Moody’s también estaba revisando la calificación para una mayor rebaja, advirtiendo que la continua presión de liquidez o la imposibilidad de pagar un sobregiro para finales de 2025 podría estimular otro recorte en las escalas.
“La acción sigue a la divulgación de la liquidez de Budapest y resalta las preocupaciones sobre la capacidad de la ciudad para pagar todas sus obligaciones según lo requerido antes del 31 de diciembre de 2025”, dice el comunicado.
Cuando una ciudad pierde su calificación crediticia de grado de inversión, menos prestamistas e inversores están satisfechos o pueden proporcionar financiación.

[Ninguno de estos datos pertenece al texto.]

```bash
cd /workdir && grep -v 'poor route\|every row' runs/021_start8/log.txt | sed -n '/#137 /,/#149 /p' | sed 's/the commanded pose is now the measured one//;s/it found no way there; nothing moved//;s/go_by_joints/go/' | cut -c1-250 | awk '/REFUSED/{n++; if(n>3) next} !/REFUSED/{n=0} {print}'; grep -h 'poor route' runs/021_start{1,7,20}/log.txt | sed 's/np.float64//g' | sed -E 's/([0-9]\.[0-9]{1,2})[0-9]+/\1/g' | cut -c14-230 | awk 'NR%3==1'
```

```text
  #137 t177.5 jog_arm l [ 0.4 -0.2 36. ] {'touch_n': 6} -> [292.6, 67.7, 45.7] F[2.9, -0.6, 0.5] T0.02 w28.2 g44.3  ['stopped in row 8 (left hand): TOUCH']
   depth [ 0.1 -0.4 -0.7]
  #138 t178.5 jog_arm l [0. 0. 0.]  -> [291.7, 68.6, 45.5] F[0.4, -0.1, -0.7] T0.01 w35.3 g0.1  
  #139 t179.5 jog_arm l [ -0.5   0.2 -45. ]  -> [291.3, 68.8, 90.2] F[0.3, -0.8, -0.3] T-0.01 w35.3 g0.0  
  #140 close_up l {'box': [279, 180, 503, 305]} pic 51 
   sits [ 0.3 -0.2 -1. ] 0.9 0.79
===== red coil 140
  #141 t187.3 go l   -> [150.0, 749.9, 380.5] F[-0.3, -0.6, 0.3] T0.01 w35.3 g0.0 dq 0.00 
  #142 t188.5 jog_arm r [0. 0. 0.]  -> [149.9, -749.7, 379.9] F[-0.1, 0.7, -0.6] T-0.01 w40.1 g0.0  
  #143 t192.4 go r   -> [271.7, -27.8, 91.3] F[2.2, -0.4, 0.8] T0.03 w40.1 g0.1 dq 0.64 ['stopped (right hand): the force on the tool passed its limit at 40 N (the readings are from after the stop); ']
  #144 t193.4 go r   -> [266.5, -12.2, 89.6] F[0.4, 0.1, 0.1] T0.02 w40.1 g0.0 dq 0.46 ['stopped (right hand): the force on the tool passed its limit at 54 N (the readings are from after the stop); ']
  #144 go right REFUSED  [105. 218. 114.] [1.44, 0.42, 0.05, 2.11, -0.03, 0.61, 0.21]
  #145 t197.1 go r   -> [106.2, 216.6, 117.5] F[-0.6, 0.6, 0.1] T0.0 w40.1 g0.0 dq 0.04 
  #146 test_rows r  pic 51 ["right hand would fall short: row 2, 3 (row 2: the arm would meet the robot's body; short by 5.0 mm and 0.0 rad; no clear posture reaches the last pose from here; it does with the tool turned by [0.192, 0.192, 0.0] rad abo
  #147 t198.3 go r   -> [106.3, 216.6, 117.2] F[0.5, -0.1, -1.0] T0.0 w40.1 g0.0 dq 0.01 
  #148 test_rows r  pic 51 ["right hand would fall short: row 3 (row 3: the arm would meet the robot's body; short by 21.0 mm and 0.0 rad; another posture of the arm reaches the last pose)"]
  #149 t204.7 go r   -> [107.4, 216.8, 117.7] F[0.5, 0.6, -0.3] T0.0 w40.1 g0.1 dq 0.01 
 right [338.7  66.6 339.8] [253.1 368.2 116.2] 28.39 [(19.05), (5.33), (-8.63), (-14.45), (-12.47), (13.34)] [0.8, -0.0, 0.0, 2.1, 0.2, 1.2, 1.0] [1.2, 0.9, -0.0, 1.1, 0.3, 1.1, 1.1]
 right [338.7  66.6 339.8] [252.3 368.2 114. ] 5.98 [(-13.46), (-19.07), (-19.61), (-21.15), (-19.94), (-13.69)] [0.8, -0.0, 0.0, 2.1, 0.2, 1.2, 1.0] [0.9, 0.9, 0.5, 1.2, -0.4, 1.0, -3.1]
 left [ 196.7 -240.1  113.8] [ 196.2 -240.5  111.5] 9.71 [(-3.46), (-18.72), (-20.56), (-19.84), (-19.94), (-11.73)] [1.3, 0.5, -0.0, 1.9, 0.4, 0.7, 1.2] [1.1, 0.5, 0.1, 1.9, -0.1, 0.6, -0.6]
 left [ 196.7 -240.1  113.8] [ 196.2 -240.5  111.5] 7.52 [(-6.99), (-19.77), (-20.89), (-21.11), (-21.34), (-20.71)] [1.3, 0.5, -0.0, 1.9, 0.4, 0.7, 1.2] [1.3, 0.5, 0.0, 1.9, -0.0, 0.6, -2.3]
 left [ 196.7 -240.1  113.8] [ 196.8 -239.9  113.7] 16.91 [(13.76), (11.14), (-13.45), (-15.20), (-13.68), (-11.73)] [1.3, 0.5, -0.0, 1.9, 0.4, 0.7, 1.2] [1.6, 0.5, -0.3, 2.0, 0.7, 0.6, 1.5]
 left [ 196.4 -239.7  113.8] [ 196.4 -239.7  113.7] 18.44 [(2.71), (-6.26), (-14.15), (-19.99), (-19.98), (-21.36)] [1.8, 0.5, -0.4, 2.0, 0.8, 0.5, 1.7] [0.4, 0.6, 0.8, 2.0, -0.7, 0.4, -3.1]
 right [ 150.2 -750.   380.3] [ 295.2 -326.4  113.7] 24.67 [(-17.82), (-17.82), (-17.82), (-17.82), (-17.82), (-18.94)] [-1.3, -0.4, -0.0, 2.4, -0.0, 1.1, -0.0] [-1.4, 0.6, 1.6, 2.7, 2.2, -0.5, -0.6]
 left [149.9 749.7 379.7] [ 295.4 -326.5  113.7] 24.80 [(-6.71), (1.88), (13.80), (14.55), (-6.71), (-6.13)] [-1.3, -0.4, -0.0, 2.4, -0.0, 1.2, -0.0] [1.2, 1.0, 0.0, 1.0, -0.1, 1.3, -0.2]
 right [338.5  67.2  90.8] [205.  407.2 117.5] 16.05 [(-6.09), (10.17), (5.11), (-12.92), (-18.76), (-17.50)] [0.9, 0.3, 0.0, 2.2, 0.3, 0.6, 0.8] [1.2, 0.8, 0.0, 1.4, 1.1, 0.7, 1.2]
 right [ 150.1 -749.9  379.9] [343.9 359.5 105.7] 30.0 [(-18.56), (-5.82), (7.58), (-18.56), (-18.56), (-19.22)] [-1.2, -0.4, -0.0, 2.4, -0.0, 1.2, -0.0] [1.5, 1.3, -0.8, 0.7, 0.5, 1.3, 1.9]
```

Muchas organizaciones grandes, como fondos de pensiones y aseguradoras, tienen reglas internas que les impiden pedir prestado a prestamistas a una tasa más baja o invertir en ellos. Otros todavía pueden pedir prestado, pero sólo a tasas de interés más altas o en condiciones más estrictas.
A pesar de la rebaja, Moody’s señaló que la carga de la deuda de Budapest había disminuido repentinamente, alcanzando el 35% de los ingresos operativos en 2024 y el 71% en 2021, y se espera que caiga aún más.
La ciudad también registró un saldo operativo del 13% en 2024. Sin embargo, la agencia dijo que estas fortalezas fueron superadas por las “tensiones políticas con el gobierno central”, lo que llevó a una liquidez muy baja y una menor previsibilidad presupuestaria.
Las escalas también reflejan la congelación parcial de los fondos de la UE para Hungría y la falta de aprobación para nuevos préstamos a largo plazo de la ciudad.